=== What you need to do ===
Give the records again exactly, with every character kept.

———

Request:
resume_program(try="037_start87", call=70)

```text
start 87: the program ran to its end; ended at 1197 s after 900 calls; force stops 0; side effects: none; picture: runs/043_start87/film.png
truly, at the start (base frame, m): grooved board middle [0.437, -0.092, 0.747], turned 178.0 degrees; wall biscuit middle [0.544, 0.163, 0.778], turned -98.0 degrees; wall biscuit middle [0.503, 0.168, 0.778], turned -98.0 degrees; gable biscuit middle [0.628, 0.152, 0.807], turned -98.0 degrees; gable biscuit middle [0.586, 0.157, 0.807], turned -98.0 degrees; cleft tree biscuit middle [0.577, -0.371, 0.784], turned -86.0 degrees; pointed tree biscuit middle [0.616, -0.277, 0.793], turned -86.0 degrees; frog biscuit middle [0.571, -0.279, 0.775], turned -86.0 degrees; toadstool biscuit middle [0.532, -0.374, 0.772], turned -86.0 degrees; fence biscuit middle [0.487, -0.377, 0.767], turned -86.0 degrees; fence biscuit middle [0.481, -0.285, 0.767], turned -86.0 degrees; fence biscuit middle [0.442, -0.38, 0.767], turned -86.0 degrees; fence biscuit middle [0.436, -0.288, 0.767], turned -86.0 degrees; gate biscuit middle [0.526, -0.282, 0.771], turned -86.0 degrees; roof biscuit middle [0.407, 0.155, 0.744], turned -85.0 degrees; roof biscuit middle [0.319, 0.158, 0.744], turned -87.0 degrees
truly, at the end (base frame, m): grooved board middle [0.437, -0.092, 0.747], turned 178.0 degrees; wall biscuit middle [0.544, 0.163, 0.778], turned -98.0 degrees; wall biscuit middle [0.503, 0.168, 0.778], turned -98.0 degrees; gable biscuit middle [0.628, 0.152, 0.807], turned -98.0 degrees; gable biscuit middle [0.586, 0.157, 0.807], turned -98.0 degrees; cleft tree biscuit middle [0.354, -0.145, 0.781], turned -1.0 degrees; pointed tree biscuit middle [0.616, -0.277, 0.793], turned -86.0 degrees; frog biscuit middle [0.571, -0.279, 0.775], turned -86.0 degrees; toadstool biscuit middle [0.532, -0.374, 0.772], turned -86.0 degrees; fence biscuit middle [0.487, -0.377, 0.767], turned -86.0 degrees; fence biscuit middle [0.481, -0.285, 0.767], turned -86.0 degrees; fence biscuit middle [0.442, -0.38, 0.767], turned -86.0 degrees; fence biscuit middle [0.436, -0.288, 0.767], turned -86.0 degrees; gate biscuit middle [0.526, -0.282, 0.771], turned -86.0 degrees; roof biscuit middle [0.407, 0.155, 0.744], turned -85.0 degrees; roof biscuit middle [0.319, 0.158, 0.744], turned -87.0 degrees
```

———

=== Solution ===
Request:
resume_program(try="037_start87", call=70)

```text
start 87: the program ran to its end; ended at 1197 s after 900 calls; force stops 0; side effects: none; picture: runs/043_start87/film.png
truly, at the start (base frame, m): grooved board middle [0.437, -0.092, 0.747], turned 178.0 degrees; wall biscuit middle [0.544, 0.163, 0.778], turned -98.0 degrees; wall biscuit middle [0.503, 0.168, 0.778], turned -98.0 degrees; gable biscuit middle [0.628, 0.152, 0.807], turned -98.0 degrees; gable biscuit middle [0.586, 0.157, 0.807], turned -98.0 degrees; cleft tree biscuit middle [0.577, -0.371, 0.784], turned -86.0 degrees; pointed tree biscuit middle [0.616, -0.277, 0.793], turned -86.0 degrees; frog biscuit middle [0.571, -0.279, 0.775], turned -86.0 degrees; toadstool biscuit middle [0.532, -0.374, 0.772], turned -86.0 degrees; fence biscuit middle [0.487, -0.377, 0.767], turned -86.0 degrees; fence biscuit middle [0.481, -0.285, 0.767], turned -86.0 degrees; fence biscuit middle [0.442, -0.38, 0.767], turned -86.0 degrees; fence biscuit middle [0.436, -0.288, 0.767], turned -86.0 degrees; gate biscuit middle [0.526, -0.282, 0.771], turned -86.0 degrees; roof biscuit middle [0.407, 0.155, 0.744], turned -85.0 degrees; roof biscuit middle [0.319, 0.158, 0.744], turned -87.0 degrees
truly, at the end (base frame, m): grooved board middle [0.437, -0.092, 0.747], turned 178.0 degrees; wall biscuit middle [0.544, 0.163, 0.778], turned -98.0 degrees; wall biscuit middle [0.503, 0.168, 0.778], turned -98.0 degrees; gable biscuit middle [0.628, 0.152, 0.807], turned -98.0 degrees; gable biscuit middle [0.586, 0.157, 0.807], turned -98.0 degrees; cleft tree biscuit middle [0.354, -0.145, 0.781], turned -1.0 degrees; pointed tree biscuit middle [0.616, -0.277, 0.793], turned -86.0 degrees; frog biscuit middle [0.571, -0.279, 0.775], turned -86.0 degrees; toadstool biscuit middle [0.532, -0.374, 0.772], turned -86.0 degrees; fence biscuit middle [0.487, -0.377, 0.767], turned -86.0 degrees; fence biscuit middle [0.481, -0.285, 0.767], turned -86.0 degrees; fence biscuit middle [0.442, -0.38, 0.767], turned -86.0 degrees; fence biscuit middle [0.436, -0.288, 0.767], turned -86.0 degrees; gate biscuit middle [0.526, -0.282, 0.771], turned -86.0 degrees; roof biscuit middle [0.407, 0.155, 0.744], turned -85.0 degrees; roof biscuit middle [0.319, 0.158, 0.744], turned -87.0 degrees
```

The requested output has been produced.